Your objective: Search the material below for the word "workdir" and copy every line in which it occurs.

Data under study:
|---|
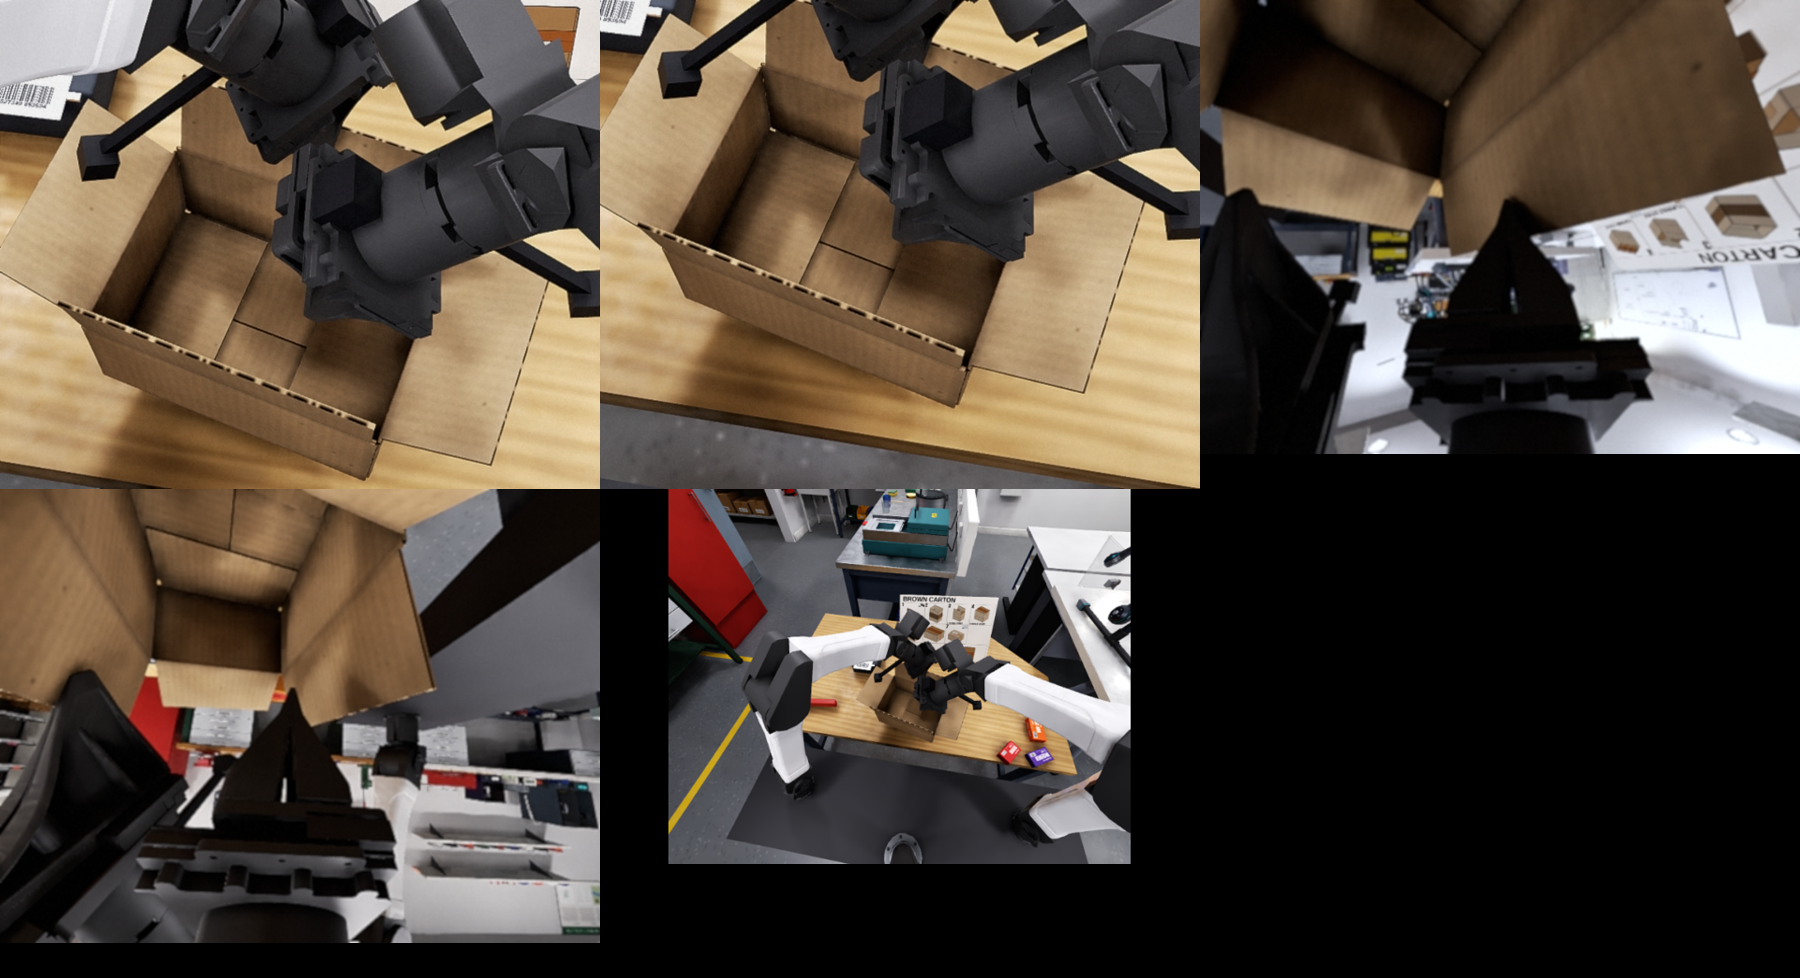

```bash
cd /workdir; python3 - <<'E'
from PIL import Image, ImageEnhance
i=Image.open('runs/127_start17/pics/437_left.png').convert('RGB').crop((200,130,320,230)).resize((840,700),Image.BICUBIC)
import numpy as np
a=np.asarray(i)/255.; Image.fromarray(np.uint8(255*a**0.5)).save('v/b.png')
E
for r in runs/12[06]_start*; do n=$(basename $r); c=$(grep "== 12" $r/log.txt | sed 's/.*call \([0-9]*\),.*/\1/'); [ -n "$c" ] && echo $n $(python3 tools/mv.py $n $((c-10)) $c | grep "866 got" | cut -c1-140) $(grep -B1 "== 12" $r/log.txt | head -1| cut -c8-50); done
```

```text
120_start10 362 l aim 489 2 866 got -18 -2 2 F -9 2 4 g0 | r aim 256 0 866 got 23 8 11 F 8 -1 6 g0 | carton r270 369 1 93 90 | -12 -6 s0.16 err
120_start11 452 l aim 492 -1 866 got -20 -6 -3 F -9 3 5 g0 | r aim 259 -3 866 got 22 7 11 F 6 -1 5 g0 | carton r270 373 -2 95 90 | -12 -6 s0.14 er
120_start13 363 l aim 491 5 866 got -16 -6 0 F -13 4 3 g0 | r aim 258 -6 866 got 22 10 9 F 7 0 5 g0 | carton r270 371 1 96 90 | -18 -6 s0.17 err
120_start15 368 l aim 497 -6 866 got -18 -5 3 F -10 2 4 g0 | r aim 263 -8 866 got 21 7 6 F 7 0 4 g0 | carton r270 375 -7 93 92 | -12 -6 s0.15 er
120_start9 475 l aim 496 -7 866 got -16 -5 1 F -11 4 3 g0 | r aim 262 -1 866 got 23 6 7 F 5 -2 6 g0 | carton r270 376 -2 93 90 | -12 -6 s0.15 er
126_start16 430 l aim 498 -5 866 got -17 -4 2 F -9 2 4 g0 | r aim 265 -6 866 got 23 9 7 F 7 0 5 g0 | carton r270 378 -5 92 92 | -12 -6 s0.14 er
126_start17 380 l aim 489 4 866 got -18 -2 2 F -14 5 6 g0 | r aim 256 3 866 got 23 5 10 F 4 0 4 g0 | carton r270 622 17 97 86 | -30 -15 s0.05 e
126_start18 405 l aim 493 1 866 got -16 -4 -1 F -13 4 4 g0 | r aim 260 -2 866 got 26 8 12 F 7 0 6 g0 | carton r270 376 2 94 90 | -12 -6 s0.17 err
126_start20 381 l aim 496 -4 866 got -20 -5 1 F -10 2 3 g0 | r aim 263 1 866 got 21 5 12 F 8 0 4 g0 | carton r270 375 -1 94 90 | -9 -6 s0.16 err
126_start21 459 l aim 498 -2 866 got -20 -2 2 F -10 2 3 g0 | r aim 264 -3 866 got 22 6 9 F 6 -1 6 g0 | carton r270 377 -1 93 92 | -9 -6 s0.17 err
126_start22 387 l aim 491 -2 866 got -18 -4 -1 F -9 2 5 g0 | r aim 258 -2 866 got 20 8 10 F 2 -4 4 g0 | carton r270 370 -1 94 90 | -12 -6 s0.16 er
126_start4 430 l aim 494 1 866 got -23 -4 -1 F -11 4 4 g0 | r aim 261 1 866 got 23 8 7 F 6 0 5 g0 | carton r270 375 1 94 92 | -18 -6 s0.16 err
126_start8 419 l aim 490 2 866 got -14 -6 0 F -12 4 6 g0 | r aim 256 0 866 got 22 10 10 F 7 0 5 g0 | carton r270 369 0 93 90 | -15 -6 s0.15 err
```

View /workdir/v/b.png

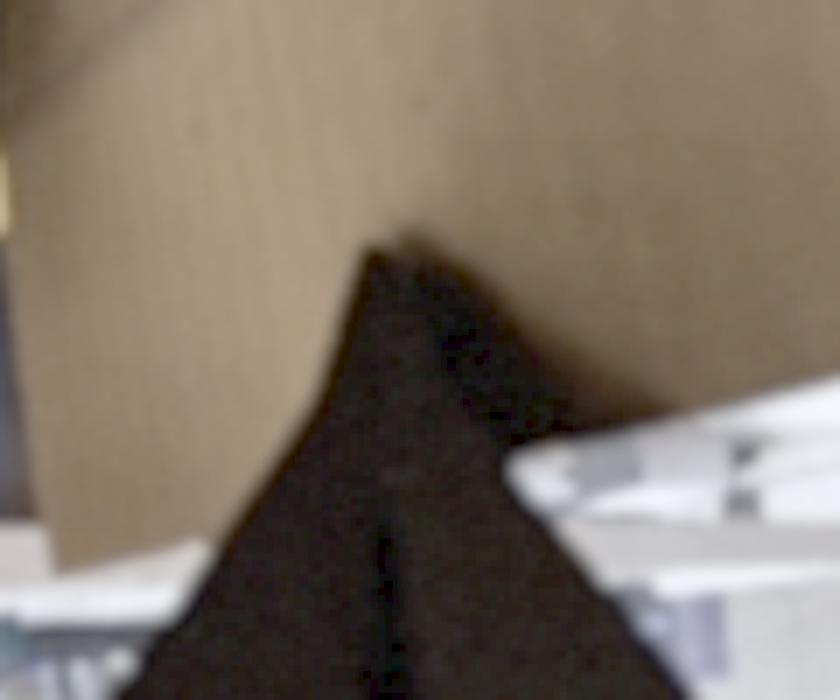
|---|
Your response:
cd /workdir; python3 - <<'E'
View /workdir/v/b.png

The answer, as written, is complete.